Guidance is provided as to the manner of
delivering this revised out-of-state disclosure to ensure that such information
is noted by the customer. The
out-of-state disclosure obligation may be met through the issuer’s program
disclosure document so long as the program disclosure document is provided to
the customer at or prior to the time of trade and the required disclosure
appears in a manner that is reasonably likely to be noted by an investor.
Presentation of this disclosure in the program
disclosure document in close proximity and with equal prominence to the
principal presentation of substantive information on other federal or state
tax-related matters, and the inclusion of a reference to this disclosure in
close proximity and with equal prominence to each other presentation of
information on state tax-related matters, would be deemed to satisfy this
requirement. However, if a dealer determines that the
issuer has not included the information in the program disclosure document in
the manner described, inclusion in the program disclosure document in another
manner may nonetheless fulfill the dealer’s out-of-state disclosure obligation
so long as disclosure in such other manner is reasonably likely to be noted by
an investor. Otherwise, the dealer would
remain obligated to disclose such information separately to the customer by no
later than the time of trade.[6] Dealers are also reminded that all disclosures
made to customers, regardless of whether they are made pursuant to a regulatory
mandate, must not be false or misleading.
The proposed interpretation
further reminds dealers that providing disclosures to customers does not
relieve them of their suitability duties – including their obligation to
consider the customer’s financial status, tax status and investment objectives
– arising in connection with recommended transactions.

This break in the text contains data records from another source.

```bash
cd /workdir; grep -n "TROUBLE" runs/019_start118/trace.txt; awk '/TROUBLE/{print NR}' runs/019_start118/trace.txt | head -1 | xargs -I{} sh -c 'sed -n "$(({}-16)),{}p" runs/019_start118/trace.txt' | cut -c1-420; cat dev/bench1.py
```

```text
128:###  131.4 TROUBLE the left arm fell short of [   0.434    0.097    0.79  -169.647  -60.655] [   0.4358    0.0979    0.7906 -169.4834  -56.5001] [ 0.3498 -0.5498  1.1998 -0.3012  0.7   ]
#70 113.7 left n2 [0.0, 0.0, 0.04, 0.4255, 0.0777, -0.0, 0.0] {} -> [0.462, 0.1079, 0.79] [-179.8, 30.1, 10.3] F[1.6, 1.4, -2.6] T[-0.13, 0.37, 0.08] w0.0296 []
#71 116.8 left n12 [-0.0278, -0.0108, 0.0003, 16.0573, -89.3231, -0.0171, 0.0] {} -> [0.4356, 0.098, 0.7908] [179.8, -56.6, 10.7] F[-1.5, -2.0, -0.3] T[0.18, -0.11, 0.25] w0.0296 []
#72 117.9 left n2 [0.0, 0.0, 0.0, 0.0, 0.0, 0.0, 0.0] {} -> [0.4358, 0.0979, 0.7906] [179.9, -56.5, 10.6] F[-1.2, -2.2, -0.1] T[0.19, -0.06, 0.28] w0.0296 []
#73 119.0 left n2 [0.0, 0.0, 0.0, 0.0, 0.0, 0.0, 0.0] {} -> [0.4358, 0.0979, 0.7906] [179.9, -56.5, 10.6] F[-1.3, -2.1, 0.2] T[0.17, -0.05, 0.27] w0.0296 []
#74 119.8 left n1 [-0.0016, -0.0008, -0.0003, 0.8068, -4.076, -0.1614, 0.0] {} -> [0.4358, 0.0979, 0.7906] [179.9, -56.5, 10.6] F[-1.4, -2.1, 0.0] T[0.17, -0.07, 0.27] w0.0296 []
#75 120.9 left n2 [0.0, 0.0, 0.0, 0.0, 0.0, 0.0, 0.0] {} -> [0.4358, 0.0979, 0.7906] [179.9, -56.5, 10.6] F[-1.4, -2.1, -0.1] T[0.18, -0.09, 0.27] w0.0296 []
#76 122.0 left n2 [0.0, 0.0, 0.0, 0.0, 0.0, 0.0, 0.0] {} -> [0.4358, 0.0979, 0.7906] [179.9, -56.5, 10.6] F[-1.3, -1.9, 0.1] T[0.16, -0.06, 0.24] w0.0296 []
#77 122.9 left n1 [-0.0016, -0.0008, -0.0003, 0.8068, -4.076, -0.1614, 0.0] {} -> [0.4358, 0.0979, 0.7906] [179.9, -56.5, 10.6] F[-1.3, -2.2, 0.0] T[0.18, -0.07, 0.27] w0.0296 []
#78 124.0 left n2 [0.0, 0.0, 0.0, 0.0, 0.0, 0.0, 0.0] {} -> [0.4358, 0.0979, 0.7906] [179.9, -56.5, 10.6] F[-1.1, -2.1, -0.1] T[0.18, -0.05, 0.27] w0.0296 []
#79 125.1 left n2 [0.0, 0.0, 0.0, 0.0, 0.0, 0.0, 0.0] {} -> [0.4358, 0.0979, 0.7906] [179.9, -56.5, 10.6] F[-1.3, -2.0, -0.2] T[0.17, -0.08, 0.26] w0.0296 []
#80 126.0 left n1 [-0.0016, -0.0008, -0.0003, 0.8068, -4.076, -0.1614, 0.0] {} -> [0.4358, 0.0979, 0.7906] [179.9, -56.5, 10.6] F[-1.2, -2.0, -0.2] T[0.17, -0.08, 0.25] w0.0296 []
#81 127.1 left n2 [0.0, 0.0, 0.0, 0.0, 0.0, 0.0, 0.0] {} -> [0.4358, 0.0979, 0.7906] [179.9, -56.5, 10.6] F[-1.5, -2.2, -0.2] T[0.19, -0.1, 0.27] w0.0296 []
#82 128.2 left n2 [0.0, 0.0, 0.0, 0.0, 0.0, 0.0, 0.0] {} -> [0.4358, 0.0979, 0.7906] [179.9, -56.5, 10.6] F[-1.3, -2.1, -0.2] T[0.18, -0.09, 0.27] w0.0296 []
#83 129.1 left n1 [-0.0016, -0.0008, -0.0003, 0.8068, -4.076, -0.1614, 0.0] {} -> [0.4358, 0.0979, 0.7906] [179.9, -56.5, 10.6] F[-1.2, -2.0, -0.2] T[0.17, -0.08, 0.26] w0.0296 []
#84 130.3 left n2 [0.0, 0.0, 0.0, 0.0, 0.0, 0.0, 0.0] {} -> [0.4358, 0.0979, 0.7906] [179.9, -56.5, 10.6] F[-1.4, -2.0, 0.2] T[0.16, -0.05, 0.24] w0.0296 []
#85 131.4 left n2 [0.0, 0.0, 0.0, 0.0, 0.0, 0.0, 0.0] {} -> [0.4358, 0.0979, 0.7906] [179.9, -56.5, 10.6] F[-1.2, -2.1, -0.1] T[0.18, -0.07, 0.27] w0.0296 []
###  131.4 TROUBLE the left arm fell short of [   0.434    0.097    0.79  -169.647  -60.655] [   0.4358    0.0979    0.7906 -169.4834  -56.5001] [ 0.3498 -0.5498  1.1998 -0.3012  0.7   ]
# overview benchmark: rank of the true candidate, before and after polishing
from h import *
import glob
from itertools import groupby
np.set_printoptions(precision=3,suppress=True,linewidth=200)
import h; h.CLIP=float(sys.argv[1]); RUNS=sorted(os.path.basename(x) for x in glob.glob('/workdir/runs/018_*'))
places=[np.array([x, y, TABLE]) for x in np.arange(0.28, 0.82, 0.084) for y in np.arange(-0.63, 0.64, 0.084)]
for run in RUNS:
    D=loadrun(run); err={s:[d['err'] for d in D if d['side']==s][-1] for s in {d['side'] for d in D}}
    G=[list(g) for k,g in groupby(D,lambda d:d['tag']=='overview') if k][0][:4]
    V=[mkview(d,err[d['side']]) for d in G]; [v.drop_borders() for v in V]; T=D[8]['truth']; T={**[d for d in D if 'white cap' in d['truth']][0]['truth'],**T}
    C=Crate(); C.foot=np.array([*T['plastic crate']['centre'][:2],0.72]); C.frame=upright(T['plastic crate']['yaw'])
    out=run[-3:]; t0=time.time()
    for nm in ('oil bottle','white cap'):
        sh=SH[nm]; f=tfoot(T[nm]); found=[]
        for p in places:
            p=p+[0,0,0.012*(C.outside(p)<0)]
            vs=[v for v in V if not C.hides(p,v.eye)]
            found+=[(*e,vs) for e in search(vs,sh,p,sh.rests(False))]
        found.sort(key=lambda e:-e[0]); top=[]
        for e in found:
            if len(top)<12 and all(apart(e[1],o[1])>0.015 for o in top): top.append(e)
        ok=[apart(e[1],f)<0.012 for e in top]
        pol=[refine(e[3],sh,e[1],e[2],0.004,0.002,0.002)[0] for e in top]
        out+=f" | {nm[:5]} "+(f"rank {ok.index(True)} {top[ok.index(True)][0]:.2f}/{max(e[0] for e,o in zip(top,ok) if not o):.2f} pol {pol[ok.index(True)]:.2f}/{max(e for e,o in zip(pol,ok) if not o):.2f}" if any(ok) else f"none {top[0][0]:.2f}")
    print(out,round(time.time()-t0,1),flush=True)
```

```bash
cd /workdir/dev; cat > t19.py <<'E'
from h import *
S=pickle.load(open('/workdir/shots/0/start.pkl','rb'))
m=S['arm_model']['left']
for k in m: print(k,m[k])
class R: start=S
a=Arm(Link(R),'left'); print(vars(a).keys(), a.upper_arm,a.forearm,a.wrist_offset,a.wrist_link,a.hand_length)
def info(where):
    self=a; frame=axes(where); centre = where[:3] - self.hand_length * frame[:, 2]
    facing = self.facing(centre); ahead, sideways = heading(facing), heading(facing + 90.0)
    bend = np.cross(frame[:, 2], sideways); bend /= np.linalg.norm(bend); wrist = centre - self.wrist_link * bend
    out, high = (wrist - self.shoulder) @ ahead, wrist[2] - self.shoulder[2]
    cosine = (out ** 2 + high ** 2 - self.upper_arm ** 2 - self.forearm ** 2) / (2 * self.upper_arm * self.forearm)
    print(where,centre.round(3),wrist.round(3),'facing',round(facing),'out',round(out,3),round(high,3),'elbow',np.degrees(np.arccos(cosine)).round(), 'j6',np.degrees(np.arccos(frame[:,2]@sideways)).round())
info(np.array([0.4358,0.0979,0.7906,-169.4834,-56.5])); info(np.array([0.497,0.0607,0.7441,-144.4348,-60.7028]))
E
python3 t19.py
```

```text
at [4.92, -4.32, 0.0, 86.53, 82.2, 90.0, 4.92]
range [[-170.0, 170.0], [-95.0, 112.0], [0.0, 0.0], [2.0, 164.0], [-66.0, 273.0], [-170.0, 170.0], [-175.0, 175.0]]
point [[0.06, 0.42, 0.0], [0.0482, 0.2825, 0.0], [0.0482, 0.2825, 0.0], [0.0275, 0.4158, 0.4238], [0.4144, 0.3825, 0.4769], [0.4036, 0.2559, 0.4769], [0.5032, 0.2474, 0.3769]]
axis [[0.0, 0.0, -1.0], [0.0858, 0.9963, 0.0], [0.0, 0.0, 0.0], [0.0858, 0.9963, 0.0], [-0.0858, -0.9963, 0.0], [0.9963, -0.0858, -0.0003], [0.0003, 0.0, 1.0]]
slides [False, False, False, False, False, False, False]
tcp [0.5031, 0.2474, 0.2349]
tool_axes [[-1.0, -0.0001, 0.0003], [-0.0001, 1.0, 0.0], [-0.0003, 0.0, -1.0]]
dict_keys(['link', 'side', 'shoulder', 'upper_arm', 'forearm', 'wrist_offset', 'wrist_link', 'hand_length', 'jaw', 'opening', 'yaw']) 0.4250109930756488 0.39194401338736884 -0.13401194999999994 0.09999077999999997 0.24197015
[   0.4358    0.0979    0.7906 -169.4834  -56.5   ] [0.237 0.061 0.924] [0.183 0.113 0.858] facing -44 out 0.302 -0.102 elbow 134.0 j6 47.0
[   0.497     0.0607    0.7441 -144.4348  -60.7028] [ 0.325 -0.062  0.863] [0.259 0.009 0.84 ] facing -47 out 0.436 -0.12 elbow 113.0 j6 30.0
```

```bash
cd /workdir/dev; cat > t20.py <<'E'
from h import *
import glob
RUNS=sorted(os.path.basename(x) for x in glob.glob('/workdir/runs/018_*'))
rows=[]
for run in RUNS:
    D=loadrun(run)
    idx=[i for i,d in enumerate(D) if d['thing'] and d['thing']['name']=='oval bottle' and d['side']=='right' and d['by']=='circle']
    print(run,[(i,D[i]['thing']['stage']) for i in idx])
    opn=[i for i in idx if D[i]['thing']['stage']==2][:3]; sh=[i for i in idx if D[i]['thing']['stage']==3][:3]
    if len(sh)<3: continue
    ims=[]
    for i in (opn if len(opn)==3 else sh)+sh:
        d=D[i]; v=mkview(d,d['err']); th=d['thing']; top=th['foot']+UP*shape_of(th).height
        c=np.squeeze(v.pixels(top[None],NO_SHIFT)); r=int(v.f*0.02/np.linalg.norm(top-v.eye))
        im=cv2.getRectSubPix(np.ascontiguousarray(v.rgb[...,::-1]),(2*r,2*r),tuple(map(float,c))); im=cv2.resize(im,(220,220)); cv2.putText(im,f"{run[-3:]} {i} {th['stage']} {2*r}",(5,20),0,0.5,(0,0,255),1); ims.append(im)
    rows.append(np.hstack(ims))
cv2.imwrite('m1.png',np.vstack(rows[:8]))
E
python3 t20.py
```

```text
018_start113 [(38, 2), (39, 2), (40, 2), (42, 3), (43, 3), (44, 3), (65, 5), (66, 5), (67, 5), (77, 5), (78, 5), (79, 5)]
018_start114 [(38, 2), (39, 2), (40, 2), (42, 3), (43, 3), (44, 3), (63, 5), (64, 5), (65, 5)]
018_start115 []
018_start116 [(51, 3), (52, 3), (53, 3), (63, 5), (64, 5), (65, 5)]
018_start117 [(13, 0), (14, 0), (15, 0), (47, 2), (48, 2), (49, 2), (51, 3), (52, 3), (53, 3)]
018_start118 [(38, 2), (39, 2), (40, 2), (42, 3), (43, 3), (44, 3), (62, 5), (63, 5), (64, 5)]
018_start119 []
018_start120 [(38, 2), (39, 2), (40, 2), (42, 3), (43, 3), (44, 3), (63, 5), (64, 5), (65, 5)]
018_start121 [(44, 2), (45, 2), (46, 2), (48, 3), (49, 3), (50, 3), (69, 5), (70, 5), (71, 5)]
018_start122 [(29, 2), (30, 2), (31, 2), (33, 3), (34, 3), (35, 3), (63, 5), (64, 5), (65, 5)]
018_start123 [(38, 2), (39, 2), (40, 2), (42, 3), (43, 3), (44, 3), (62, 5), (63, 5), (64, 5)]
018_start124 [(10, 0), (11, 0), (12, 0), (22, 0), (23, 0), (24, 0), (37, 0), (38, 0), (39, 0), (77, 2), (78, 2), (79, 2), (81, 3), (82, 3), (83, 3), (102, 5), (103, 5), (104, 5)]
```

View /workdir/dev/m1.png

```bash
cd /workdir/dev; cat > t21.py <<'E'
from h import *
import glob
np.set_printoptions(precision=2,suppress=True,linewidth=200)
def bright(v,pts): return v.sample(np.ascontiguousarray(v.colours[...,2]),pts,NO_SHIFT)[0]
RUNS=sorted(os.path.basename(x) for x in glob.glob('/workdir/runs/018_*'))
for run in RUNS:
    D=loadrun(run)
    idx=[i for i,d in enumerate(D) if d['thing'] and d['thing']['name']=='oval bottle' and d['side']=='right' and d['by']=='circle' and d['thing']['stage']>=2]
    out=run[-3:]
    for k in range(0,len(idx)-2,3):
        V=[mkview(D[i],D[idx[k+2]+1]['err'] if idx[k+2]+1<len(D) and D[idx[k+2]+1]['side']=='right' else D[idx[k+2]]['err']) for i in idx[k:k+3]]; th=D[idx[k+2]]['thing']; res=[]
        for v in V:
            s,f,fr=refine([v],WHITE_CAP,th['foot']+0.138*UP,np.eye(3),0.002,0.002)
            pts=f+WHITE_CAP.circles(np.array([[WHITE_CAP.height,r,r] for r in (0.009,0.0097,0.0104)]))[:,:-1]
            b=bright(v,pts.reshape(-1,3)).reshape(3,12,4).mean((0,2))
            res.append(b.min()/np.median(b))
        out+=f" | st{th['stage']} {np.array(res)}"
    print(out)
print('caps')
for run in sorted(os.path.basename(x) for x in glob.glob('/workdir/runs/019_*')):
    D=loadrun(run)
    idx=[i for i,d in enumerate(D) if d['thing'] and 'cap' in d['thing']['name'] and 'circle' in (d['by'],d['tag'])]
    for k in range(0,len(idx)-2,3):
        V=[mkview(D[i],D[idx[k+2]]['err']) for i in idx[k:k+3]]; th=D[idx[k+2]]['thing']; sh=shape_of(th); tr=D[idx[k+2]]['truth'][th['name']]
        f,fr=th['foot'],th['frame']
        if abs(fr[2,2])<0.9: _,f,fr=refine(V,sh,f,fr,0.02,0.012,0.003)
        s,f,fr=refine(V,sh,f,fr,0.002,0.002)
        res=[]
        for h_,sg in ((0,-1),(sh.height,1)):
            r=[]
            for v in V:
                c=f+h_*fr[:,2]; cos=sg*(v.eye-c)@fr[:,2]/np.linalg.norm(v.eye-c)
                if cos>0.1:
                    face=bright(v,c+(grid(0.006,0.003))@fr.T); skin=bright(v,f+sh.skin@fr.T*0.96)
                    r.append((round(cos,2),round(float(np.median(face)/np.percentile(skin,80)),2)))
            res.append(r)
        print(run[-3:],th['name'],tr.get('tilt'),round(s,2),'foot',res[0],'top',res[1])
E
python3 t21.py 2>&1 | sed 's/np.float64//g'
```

The proposed interpretation describes certain
basic suitability principles applicable to recommended transactions in 529
college savings plans as originally described in the 2002 Notice and further
advises dealers to consider whether a recommendation is consistent with the
customer’s tax status and any federal or state tax-related investment
objectives of the customer. The proposed
interpretation emphasizes that any dealer that recommends a transaction must
undertake an active suitability process involving a meaningful analysis that
takes into consideration information about the customer and the security and that
is based on the various appropriately weighted factors that are relevant in any
particular set of facts and circumstances.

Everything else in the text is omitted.